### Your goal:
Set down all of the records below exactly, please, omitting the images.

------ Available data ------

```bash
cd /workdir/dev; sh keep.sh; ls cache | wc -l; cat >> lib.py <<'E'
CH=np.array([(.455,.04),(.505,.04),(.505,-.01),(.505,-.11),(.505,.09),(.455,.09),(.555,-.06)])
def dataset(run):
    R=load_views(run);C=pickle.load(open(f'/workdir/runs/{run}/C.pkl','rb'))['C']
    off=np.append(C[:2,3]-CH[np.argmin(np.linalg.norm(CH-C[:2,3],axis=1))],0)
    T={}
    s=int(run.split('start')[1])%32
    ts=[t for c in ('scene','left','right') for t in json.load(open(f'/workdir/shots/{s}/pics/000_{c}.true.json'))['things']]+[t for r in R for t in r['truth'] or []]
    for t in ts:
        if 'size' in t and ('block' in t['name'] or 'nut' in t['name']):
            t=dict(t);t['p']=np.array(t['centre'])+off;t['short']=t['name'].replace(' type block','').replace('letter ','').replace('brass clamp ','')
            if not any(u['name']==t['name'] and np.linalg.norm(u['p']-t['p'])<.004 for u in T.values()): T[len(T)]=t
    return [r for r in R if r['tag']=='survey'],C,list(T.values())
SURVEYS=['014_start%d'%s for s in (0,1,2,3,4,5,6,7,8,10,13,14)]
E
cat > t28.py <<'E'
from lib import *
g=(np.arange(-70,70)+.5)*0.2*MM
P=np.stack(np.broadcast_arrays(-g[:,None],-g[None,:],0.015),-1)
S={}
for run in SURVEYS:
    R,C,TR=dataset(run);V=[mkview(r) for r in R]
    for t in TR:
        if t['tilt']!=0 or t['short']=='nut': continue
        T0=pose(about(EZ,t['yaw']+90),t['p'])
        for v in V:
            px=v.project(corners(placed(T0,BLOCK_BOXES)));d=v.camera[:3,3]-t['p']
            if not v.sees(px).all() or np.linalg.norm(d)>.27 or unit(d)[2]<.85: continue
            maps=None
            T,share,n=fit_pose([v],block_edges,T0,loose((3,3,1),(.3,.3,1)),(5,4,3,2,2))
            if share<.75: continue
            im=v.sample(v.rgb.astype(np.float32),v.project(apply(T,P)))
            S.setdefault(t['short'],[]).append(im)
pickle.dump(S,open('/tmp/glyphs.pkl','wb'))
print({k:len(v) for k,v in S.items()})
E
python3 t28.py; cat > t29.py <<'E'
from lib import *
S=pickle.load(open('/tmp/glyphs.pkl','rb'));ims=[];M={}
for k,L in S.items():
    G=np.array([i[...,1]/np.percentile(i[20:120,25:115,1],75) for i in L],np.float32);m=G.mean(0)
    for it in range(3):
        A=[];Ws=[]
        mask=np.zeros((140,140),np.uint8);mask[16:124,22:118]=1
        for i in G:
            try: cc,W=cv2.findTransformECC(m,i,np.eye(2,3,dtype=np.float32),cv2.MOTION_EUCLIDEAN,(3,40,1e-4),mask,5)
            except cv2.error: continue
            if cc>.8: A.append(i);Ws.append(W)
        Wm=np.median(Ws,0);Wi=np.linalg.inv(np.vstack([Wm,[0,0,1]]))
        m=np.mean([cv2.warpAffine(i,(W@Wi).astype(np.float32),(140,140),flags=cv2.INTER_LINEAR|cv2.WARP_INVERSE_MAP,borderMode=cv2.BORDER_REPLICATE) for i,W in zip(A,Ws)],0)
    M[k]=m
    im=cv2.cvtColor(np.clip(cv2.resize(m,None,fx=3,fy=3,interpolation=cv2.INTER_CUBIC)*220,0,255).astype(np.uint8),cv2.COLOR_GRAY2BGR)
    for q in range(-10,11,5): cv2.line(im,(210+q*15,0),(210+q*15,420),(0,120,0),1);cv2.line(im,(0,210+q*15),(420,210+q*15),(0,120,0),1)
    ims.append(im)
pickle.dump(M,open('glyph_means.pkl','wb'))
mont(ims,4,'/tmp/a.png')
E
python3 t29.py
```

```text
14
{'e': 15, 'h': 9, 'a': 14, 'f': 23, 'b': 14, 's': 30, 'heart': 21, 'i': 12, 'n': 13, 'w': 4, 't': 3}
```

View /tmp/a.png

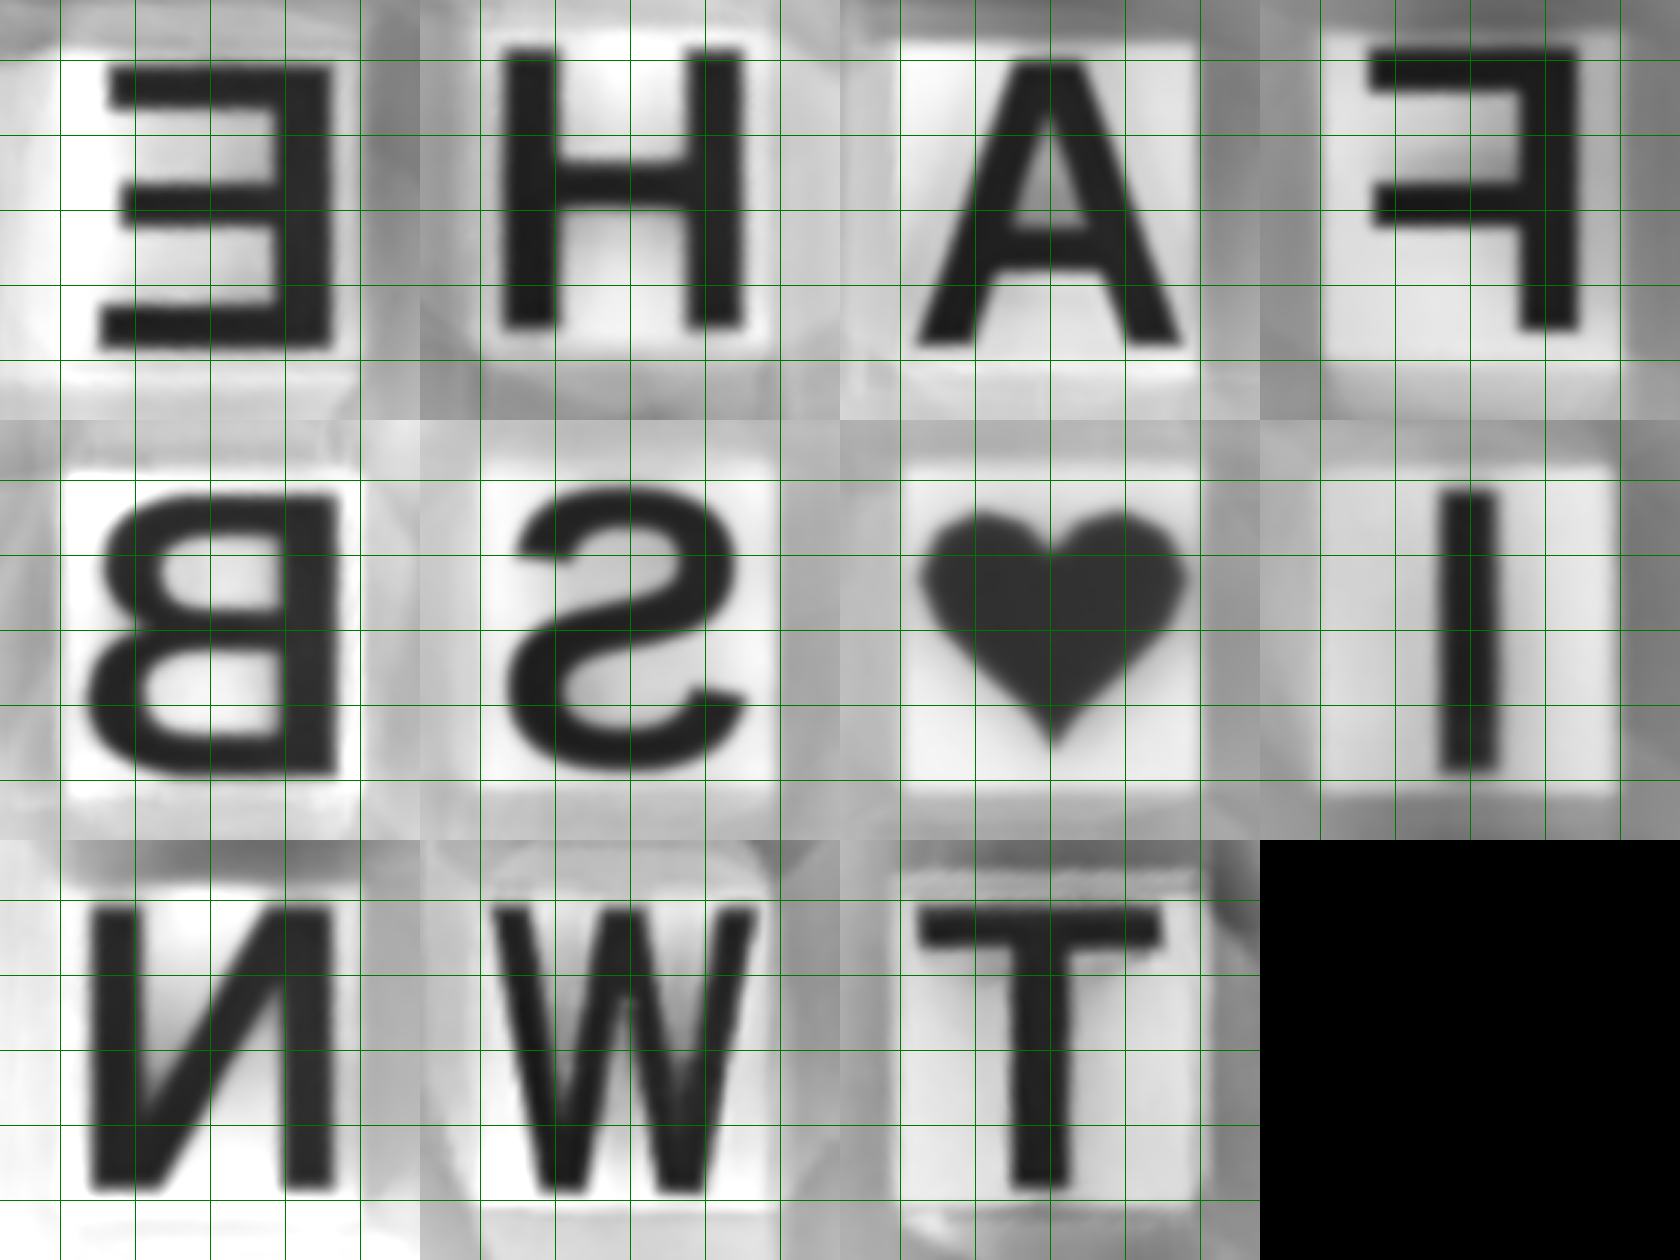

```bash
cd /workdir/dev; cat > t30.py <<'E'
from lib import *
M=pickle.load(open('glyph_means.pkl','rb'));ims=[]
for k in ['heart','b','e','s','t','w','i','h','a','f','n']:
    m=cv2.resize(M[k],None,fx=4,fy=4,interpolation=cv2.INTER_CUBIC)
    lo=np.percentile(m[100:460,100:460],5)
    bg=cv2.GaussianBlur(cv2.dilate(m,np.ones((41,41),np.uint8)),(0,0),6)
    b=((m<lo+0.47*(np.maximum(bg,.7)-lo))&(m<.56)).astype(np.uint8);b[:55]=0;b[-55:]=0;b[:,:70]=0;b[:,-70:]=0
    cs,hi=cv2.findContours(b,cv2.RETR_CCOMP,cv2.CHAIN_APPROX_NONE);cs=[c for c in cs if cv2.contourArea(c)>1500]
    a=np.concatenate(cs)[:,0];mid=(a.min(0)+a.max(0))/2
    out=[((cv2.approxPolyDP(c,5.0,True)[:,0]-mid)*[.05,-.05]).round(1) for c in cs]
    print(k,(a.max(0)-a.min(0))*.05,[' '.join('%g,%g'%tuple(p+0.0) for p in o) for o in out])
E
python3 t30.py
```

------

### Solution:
```bash
cd /workdir/dev; sh keep.sh; ls cache | wc -l; cat >> lib.py <<'E'
CH=np.array([(.455,.04),(.505,.04),(.505,-.01),(.505,-.11),(.505,.09),(.455,.09),(.555,-.06)])
def dataset(run):
    R=load_views(run);C=pickle.load(open(f'/workdir/runs/{run}/C.pkl','rb'))['C']
    off=np.append(C[:2,3]-CH[np.argmin(np.linalg.norm(CH-C[:2,3],axis=1))],0)
    T={}
    s=int(run.split('start')[1])%32
    ts=[t for c in ('scene','left','right') for t in json.load(open(f'/workdir/shots/{s}/pics/000_{c}.true.json'))['things']]+[t for r in R for t in r['truth'] or []]
    for t in ts:
        if 'size' in t and ('block' in t['name'] or 'nut' in t['name']):
            t=dict(t);t['p']=np.array(t['centre'])+off;t['short']=t['name'].replace(' type block','').replace('letter ','').replace('brass clamp ','')
            if not any(u['name']==t['name'] and np.linalg.norm(u['p']-t['p'])<.004 for u in T.values()): T[len(T)]=t
    return [r for r in R if r['tag']=='survey'],C,list(T.values())
SURVEYS=['014_start%d'%s for s in (0,1,2,3,4,5,6,7,8,10,13,14)]
E
cat > t28.py <<'E'
from lib import *
g=(np.arange(-70,70)+.5)*0.2*MM
P=np.stack(np.broadcast_arrays(-g[:,None],-g[None,:],0.015),-1)
S={}
for run in SURVEYS:
    R,C,TR=dataset(run);V=[mkview(r) for r in R]
    for t in TR:
        if t['tilt']!=0 or t['short']=='nut': continue
        T0=pose(about(EZ,t['yaw']+90),t['p'])
        for v in V:
            px=v.project(corners(placed(T0,BLOCK_BOXES)));d=v.camera[:3,3]-t['p']
            if not v.sees(px).all() or np.linalg.norm(d)>.27 or unit(d)[2]<.85: continue
            maps=None
            T,share,n=fit_pose([v],block_edges,T0,loose((3,3,1),(.3,.3,1)),(5,4,3,2,2))
            if share<.75: continue
            im=v.sample(v.rgb.astype(np.float32),v.project(apply(T,P)))
            S.setdefault(t['short'],[]).append(im)
pickle.dump(S,open('/tmp/glyphs.pkl','wb'))
print({k:len(v) for k,v in S.items()})
E
python3 t28.py; cat > t29.py <<'E'
from lib import *
S=pickle.load(open('/tmp/glyphs.pkl','rb'));ims=[];M={}
for k,L in S.items():
    G=np.array([i[...,1]/np.percentile(i[20:120,25:115,1],75) for i in L],np.float32);m=G.mean(0)
    for it in range(3):
        A=[];Ws=[]
        mask=np.zeros((140,140),np.uint8);mask[16:124,22:118]=1
        for i in G:
            try: cc,W=cv2.findTransformECC(m,i,np.eye(2,3,dtype=np.float32),cv2.MOTION_EUCLIDEAN,(3,40,1e-4),mask,5)
            except cv2.error: continue
            if cc>.8: A.append(i);Ws.append(W)
        Wm=np.median(Ws,0);Wi=np.linalg.inv(np.vstack([Wm,[0,0,1]]))
        m=np.mean([cv2.warpAffine(i,(W@Wi).astype(np.float32),(140,140),flags=cv2.INTER_LINEAR|cv2.WARP_INVERSE_MAP,borderMode=cv2.BORDER_REPLICATE) for i,W in zip(A,Ws)],0)
    M[k]=m
    im=cv2.cvtColor(np.clip(cv2.resize(m,None,fx=3,fy=3,interpolation=cv2.INTER_CUBIC)*220,0,255).astype(np.uint8),cv2.COLOR_GRAY2BGR)
    for q in range(-10,11,5): cv2.line(im,(210+q*15,0),(210+q*15,420),(0,120,0),1);cv2.line(im,(0,210+q*15),(420,210+q*15),(0,120,0),1)
    ims.append(im)
pickle.dump(M,open('glyph_means.pkl','wb'))
mont(ims,4,'/tmp/a.png')
E
python3 t29.py
```

```text
14
{'e': 15, 'h': 9, 'a': 14, 'f': 23, 'b': 14, 's': 30, 'heart': 21, 'i': 12, 'n': 13, 'w': 4, 't': 3}
```

View /tmp/a.png


```bash
cd /workdir/dev; cat > t30.py <<'E'
from lib import *
M=pickle.load(open('glyph_means.pkl','rb'));ims=[]
for k in ['heart','b','e','s','t','w','i','h','a','f','n']:
    m=cv2.resize(M[k],None,fx=4,fy=4,interpolation=cv2.INTER_CUBIC)
    lo=np.percentile(m[100:460,100:460],5)
    bg=cv2.GaussianBlur(cv2.dilate(m,np.ones((41,41),np.uint8)),(0,0),6)
    b=((m<lo+0.47*(np.maximum(bg,.7)-lo))&(m<.56)).astype(np.uint8);b[:55]=0;b[-55:]=0;b[:,:70]=0;b[:,-70:]=0
    cs,hi=cv2.findContours(b,cv2.RETR_CCOMP,cv2.CHAIN_APPROX_NONE);cs=[c for c in cs if cv2.contourArea(c)>1500]
    a=np.concatenate(cs)[:,0];mid=(a.min(0)+a.max(0))/2
    out=[((cv2.approxPolyDP(c,5.0,True)[:,0]-mid)*[.05,-.05]).round(1) for c in cs]
    print(k,(a.max(0)-a.min(0))*.05,[' '.join('%g,%g'%tuple(p+0.0) for p in o) for o in out])
E
python3 t30.py
```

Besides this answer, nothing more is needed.